The World is Flat- Part 2 of 6

GLOBALIZATION; A SUCCESS OR FAILURE? 


As I was saying.. 
The collapse of the Berlin Wall most symbolically represented the collapse of the Soviet Empire and Communist rule, after which democracy would become the dominant political system. The contrasting systems both advocate their own economic policies, supposedly aimed at equality, but as Friedman notes, “Communism was a great system for making people equally poor, while Capitalism made people unequally rich” (52). While the wall was toppling down brick by brick, the United States was making large strides in the information revolution, marked by the introduction of the personal computer in 1985.
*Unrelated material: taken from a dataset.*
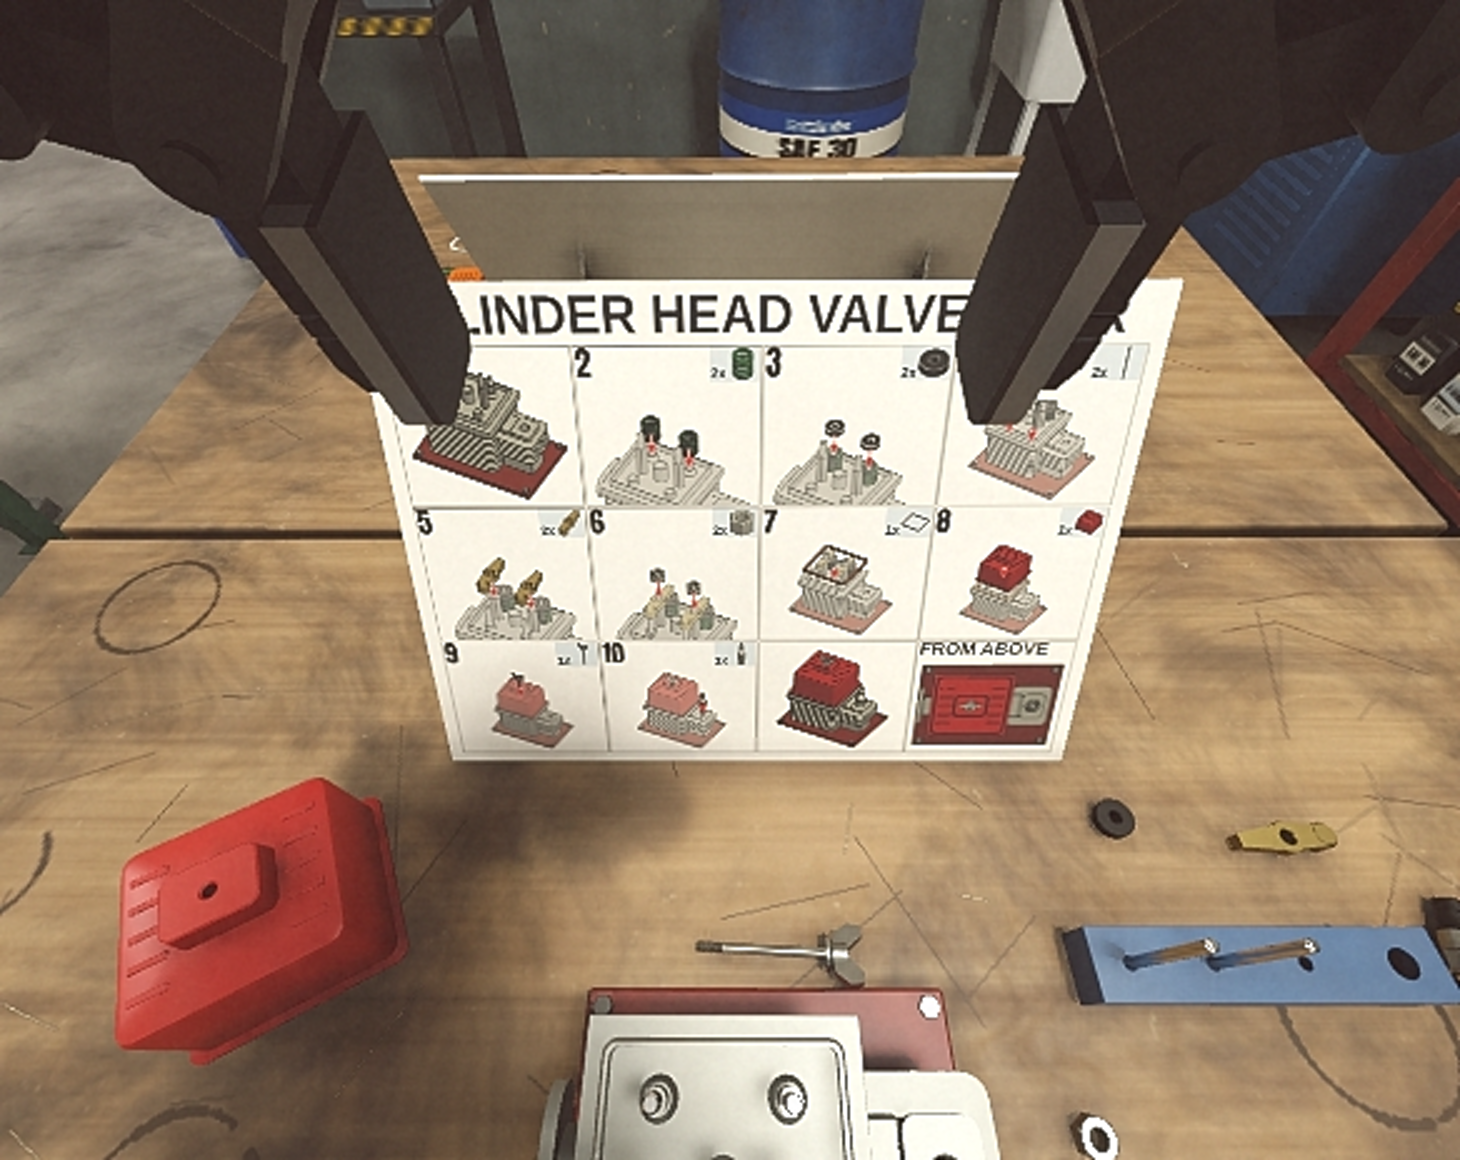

It is interesting that Friedman separates the various parts of the information revolution as different forces, rather than clustering two or three into one. In the case of the second flattener, the introduction of the first mainstream internet browser, Netscape, the emphasis is on the transformation of a novel technology used exclusively by scientists and computer experts, to a mainstream technology with a user-friendly interface. Netscape made it possible and easier for the average computer novice to access and use the internet. Symbolically, this indicated the beginning of accessible modern innovations which would typically be restricted to academics and government agencies, to the general public. In fact, this increasing transparency of information is evident is confirmed by an officer in Baghdad who lamented the flattening of the military hierarchy. As a result of the ever increasing use of technology and the respective need for people to monitor the technology, more information is available to lower-level officers than was the case before.

After the introduction of an internet browser that makes the Internet a more useful information channel for the public, it is necessary to take technology one step further, to enable changes that further flatten the globe. Workflow software is extremely sophisticated, and seeks to synchronize business processes with the goals of efficiency, labor cost reduction and capital cost reduction in mind. Friedman credits work flow software with “enabling business processes to flow not only between companies, but between continents as well, with an explosion of experimentation and innovation expected to produce many new products and services, as well as a demand for more tailored, proprietary software and IT systems to drive them forward” (91). A great example of this demand and the response in the form of global, interconnected business processes astounds Friedman when he interviews the CEO of an animation studio in San Francisco. The typical animation project starts with design and direction in the San Francisco where the studio is located, the writers’ network in from their homes (Florida, London, New York, Chicago, L.A and San Francisco) and the animation of the characters is done in Bangalore, with edits from San Francisco (79). At this point, Friedman notes that the first three flatteners create a “rudimentary platform” upon which the remaining seven forces emerge.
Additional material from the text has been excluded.